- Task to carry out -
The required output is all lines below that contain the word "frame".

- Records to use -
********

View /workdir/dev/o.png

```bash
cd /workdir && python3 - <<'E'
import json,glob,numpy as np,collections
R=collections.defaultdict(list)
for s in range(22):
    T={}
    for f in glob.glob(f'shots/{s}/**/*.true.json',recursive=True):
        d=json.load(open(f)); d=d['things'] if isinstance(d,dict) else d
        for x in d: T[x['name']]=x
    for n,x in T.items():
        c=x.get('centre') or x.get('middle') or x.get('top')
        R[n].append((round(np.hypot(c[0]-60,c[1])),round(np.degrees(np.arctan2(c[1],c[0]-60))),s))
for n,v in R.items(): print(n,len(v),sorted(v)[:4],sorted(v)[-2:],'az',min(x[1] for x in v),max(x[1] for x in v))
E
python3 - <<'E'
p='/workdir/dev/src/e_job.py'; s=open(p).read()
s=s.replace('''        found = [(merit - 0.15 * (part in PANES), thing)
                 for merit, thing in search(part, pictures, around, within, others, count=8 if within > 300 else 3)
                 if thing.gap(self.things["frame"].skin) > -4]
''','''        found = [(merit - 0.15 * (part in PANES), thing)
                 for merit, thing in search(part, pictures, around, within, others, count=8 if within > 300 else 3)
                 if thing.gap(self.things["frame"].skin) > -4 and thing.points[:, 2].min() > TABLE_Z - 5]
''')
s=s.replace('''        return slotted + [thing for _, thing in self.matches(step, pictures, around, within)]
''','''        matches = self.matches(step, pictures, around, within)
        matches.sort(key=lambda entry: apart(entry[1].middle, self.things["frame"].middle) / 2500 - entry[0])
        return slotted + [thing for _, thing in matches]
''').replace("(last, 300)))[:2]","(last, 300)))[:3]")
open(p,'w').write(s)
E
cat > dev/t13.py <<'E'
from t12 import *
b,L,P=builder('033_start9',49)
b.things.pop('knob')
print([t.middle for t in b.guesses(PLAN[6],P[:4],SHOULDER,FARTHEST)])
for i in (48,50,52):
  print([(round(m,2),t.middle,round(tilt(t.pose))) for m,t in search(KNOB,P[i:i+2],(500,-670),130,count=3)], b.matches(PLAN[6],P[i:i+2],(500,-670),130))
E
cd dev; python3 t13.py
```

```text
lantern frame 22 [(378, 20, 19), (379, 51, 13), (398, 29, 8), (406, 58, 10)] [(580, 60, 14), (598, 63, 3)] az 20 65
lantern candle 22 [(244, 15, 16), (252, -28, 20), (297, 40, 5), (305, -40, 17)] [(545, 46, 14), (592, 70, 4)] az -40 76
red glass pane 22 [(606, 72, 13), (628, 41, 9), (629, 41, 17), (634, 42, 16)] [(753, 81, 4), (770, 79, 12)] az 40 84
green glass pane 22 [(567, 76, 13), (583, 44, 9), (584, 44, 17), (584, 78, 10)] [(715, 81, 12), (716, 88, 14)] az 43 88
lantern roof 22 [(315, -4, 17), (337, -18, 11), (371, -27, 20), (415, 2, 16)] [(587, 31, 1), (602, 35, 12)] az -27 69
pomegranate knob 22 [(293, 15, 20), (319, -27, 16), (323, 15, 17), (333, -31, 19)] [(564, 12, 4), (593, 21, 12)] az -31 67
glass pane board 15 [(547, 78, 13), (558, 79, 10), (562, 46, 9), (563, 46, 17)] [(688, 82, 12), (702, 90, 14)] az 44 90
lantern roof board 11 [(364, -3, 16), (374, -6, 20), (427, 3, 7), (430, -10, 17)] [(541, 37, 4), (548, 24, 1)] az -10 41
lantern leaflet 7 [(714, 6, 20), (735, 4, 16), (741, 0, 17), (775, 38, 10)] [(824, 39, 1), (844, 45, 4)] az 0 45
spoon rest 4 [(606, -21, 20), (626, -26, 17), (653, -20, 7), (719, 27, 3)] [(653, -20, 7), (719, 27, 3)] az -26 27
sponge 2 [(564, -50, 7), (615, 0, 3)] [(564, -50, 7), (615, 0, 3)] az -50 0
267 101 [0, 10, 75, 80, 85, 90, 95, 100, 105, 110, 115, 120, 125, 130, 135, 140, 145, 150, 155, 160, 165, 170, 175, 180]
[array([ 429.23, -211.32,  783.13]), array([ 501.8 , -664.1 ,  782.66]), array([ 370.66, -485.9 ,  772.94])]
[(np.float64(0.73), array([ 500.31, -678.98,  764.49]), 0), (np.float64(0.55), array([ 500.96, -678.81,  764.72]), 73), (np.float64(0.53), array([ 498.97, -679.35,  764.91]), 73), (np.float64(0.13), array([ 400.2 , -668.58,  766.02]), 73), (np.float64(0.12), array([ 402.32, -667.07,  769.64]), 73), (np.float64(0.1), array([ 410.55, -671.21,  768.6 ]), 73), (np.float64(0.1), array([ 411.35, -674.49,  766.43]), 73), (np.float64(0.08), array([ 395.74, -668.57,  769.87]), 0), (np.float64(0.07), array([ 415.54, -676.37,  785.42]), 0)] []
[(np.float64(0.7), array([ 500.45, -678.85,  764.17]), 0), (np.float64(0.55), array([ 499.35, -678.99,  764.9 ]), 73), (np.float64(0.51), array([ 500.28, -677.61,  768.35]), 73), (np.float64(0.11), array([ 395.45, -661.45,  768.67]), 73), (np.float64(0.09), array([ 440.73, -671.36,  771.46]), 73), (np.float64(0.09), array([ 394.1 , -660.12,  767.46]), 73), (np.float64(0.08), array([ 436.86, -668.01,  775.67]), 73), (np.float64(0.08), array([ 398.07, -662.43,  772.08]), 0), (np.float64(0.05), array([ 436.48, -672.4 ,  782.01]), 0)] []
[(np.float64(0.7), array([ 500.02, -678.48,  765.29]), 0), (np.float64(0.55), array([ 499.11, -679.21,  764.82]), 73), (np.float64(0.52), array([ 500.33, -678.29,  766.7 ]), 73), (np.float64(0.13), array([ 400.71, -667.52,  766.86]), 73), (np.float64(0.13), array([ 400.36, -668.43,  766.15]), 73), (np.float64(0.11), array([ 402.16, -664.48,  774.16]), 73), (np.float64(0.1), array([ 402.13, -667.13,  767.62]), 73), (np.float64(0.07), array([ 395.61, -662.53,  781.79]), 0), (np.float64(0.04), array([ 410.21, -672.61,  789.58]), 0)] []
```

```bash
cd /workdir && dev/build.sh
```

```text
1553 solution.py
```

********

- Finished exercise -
                 if thing.gap(self.things["frame"].skin) > -4]
                 if thing.gap(self.things["frame"].skin) > -4 and thing.points[:, 2].min() > TABLE_Z - 5]
        matches.sort(key=lambda entry: apart(entry[1].middle, self.things["frame"].middle) / 2500 - entry[0])
lantern frame 22 [(378, 20, 19), (379, 51, 13), (398, 29, 8), (406, 58, 10)] [(580, 60, 14), (598, 63, 3)] az 20 65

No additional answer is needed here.